09 Janeiro 2025
Ela teve que superar não poucos ressentimentos e objeções, mas no fim o Papa Francisco nomeou, pela primeira vez na história, uma mulher como prefeita de um dicastério vaticano. Trata-se da Irmã Simona Brambilla e dirigirá o departamento responsável pelos religiosos e religiosas em todo o mundo.
A reportagem é de Iacopo Scaramuzzi, publicada por La Repubblica, 07-01-2025. A tradução é de Luisa Rabolini.
Até agora, sempre e somente homens dirigiam os dicastérios do Vaticano, os escritórios que até poucos anos atrás eram divididos em congregações e conselhos pontifícios. De acordo com as normas, o prefeito era um padre, cardeal ou arcebispo, apesar de a metade do “povo de Deus”, se não mais da metade, ser composta por mulheres. Desde o início, Francisco sinalizou a necessidade de incluir mais mulheres “nos lugares onde são tomadas decisões importantes” e, ao longo de seu pontificado, o percentual feminino aumentou tanto entre os funcionários quanto nos altos escalões do organograma da Cúria. No entanto, ainda não havia nenhuma mulher sentada na chefia de um dicastério. Não faltaram resistências, ainda mais quando, em 2022, Bergoglio aprovou, de forma um tanto inesperada, a nova constituição apostólica Praedicate Evangelium, que afirma que “qualquer fiel”, portanto também uma mulher e um leigo, “pode presidir um dicastério”. Para os conservadores, isso foi um choque muito grande e, desde então, têm se multiplicado as contestações nos sagrados salões.

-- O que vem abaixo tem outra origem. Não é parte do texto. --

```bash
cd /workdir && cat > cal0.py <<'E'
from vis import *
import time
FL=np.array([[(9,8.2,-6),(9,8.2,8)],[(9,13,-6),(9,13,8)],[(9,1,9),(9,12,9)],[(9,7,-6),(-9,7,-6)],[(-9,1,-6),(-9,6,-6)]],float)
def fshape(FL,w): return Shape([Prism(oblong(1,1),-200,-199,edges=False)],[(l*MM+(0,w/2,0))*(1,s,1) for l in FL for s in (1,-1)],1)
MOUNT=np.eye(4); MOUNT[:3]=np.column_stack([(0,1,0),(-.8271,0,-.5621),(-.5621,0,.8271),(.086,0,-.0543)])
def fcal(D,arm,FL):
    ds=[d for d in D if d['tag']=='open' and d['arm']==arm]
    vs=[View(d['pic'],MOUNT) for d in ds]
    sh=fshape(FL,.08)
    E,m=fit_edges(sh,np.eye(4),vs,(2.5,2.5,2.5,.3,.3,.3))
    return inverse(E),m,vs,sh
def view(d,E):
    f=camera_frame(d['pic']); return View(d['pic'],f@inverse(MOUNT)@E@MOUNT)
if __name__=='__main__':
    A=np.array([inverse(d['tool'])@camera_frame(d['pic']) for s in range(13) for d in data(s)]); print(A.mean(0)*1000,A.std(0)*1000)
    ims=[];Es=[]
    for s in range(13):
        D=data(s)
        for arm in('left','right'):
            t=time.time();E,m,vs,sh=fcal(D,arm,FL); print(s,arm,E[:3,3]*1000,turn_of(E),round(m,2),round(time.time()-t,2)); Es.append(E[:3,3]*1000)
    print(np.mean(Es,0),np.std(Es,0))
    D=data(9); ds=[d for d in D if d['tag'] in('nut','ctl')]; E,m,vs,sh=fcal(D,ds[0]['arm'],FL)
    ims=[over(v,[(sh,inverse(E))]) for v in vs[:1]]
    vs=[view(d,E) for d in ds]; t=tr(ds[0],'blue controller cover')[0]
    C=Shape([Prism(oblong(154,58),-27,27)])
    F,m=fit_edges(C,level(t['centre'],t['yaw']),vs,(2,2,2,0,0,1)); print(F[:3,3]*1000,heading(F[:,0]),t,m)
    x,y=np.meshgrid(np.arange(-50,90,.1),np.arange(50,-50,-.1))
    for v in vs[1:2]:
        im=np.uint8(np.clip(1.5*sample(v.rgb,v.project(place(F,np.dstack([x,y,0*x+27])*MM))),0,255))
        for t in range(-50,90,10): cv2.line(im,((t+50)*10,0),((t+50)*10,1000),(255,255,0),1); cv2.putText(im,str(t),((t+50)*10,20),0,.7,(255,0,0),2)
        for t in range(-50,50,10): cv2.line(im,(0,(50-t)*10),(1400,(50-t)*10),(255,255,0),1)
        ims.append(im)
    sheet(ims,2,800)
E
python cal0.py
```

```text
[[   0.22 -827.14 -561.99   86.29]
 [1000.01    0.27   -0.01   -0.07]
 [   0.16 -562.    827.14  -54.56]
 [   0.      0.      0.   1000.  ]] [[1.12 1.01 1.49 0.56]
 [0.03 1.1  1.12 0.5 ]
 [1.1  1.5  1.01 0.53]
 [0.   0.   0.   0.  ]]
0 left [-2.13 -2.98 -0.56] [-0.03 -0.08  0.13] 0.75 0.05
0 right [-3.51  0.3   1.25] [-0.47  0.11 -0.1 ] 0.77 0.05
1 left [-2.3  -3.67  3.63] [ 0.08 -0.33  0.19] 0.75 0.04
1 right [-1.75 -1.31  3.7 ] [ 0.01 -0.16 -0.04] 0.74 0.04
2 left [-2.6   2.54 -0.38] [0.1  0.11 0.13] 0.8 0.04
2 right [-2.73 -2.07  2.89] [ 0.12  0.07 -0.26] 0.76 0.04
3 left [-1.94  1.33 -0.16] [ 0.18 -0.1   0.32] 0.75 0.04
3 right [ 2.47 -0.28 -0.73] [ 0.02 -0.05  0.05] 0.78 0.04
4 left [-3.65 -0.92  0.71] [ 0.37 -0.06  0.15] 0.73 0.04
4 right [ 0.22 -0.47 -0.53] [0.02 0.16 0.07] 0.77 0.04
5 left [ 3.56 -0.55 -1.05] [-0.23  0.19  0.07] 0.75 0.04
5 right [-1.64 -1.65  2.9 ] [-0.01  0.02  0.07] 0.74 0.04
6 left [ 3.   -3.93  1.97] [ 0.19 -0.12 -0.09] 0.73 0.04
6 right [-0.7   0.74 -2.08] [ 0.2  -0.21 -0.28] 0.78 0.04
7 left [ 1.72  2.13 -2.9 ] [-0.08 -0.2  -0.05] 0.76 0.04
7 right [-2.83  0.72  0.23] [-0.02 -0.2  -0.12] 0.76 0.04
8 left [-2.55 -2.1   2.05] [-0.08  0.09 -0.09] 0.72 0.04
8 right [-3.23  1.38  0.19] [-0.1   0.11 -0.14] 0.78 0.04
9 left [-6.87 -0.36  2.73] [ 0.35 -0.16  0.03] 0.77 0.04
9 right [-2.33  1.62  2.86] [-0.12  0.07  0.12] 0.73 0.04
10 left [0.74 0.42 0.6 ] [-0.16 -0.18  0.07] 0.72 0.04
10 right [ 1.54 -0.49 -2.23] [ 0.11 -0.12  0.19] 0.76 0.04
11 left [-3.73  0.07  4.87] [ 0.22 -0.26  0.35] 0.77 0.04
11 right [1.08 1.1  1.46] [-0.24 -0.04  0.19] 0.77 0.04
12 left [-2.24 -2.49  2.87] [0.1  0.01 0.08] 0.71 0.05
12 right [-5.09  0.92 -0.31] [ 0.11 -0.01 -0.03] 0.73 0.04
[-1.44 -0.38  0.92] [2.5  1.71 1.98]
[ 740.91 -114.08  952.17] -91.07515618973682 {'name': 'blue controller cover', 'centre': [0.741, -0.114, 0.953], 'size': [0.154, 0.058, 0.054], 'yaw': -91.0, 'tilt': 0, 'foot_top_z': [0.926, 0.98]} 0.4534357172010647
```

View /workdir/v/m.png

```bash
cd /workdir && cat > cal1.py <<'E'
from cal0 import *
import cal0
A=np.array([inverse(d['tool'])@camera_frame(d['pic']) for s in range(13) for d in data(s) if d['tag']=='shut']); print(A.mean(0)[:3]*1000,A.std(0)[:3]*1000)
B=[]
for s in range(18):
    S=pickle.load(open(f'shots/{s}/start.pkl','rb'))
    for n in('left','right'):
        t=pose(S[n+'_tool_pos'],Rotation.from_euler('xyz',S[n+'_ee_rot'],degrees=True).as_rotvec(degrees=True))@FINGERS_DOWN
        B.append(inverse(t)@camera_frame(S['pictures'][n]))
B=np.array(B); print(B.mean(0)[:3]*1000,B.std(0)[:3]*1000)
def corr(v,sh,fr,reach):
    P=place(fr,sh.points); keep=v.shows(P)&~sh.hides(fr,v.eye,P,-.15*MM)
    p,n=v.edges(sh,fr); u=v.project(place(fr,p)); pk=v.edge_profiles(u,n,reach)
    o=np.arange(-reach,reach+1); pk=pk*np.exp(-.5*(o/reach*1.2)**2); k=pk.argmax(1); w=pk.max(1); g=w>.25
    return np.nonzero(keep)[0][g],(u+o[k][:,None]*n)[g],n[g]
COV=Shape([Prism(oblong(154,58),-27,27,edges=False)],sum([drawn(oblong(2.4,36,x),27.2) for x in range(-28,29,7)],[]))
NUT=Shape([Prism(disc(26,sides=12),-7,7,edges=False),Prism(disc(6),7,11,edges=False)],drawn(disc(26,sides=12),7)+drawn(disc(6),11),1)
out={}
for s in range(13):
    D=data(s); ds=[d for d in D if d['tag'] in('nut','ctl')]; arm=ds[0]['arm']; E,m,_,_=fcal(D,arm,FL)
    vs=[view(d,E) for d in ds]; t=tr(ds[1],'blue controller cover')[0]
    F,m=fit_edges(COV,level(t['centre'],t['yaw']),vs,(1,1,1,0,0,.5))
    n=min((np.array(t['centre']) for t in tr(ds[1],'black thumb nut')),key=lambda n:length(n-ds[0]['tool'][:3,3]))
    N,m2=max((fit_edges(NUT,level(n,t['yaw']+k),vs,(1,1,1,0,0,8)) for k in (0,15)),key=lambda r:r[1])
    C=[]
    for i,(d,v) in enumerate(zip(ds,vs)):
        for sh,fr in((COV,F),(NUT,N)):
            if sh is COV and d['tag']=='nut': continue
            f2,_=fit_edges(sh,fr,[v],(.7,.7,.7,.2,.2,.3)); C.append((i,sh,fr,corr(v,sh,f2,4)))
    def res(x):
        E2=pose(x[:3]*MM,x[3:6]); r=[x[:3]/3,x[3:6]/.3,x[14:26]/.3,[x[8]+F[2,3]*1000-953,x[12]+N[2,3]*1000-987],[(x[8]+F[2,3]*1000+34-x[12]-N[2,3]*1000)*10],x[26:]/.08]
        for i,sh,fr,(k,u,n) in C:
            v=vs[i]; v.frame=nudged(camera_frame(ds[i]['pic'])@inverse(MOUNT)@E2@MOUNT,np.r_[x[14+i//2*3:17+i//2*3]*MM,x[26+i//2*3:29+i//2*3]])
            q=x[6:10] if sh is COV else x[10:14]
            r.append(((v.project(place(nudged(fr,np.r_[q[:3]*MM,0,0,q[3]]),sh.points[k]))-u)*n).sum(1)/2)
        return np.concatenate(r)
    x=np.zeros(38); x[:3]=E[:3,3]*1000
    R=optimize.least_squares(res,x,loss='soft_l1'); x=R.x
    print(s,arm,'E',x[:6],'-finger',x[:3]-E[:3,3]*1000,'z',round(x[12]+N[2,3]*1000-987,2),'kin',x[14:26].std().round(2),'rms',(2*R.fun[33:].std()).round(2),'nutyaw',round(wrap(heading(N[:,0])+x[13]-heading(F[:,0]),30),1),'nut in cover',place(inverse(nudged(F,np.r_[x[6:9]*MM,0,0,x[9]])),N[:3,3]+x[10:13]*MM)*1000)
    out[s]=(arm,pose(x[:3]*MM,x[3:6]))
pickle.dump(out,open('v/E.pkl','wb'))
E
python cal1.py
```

Mas se já em 2018 o pontífice argentino nomeou o primeiro prefeito leigo, Paolo Ruffini, para liderar as comunicações do Vaticano, ontem, apesar dos ventos contrários, ele escolheu a irmã Brambilla. De certa forma, uma nomeação natural: o dicastério para os Institutos de Vida Consagrada e Sociedades de Vida Apostólica é de fato responsável por uma população predominantemente feminina: de acordo com os últimos levantamentos oficiais, os religiosos do sexo masculino, sacerdotes e não, são 177.973 em todo o mundo, enquanto as freiras são mais que o triplo, 599.228.
Não faltou oposição, e isso é demonstrado pelo fato de que Francisco nomeou simultaneamente um pró-prefeito, o cardeal salesiano Angel Fernandez Artime. Embora existam outros pró-prefeitos na Cúria Romana, essa é uma função não comum, que parece responder ao problema canônico de que certos poderes de governo, ligados à administração dos sacramentos, são reservados, sem exceção, aos ministros ordenados. O cardeal espanhol não é um simples número dois, como seria um secretário, mas ainda assim estará subordinado ao prefeito - ou seria melhor dizer à prefeita.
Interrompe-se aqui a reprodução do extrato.